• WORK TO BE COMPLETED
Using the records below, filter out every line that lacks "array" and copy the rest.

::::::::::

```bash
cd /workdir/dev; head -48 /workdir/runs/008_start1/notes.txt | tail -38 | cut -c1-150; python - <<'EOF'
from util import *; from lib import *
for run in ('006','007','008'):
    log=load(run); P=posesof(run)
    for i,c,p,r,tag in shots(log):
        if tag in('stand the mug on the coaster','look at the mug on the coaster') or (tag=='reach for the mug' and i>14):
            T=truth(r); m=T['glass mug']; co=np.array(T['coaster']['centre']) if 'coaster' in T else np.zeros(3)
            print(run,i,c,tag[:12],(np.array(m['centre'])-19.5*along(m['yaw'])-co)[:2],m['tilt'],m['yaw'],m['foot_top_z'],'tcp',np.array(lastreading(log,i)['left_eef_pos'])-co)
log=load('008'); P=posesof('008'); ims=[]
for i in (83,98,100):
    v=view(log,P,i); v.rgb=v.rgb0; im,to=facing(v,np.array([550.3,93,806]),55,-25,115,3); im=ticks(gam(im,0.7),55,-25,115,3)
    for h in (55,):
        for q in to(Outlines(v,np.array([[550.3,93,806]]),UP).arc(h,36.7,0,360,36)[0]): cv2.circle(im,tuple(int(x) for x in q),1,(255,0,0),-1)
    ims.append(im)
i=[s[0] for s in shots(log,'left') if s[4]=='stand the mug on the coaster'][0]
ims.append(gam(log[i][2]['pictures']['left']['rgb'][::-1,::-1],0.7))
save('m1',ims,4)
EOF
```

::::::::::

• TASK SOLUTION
            T=truth(r); m=T['glass mug']; co=np.array(T['coaster']['centre']) if 'coaster' in T else np.zeros(3)
            print(run,i,c,tag[:12],(np.array(m['centre'])-19.5*along(m['yaw'])-co)[:2],m['tilt'],m['yaw'],m['foot_top_z'],'tcp',np.array(lastreading(log,i)['left_eef_pos'])-co)
    v=view(log,P,i); v.rgb=v.rgb0; im,to=facing(v,np.array([550.3,93,806]),55,-25,115,3); im=ticks(gam(im,0.7),55,-25,115,3)
        for q in to(Outlines(v,np.array([[550.3,93,806]]),UP).arc(h,36.7,0,360,36)[0]): cv2.circle(im,tuple(int(x) for x in q),1,(255,0,0),-1)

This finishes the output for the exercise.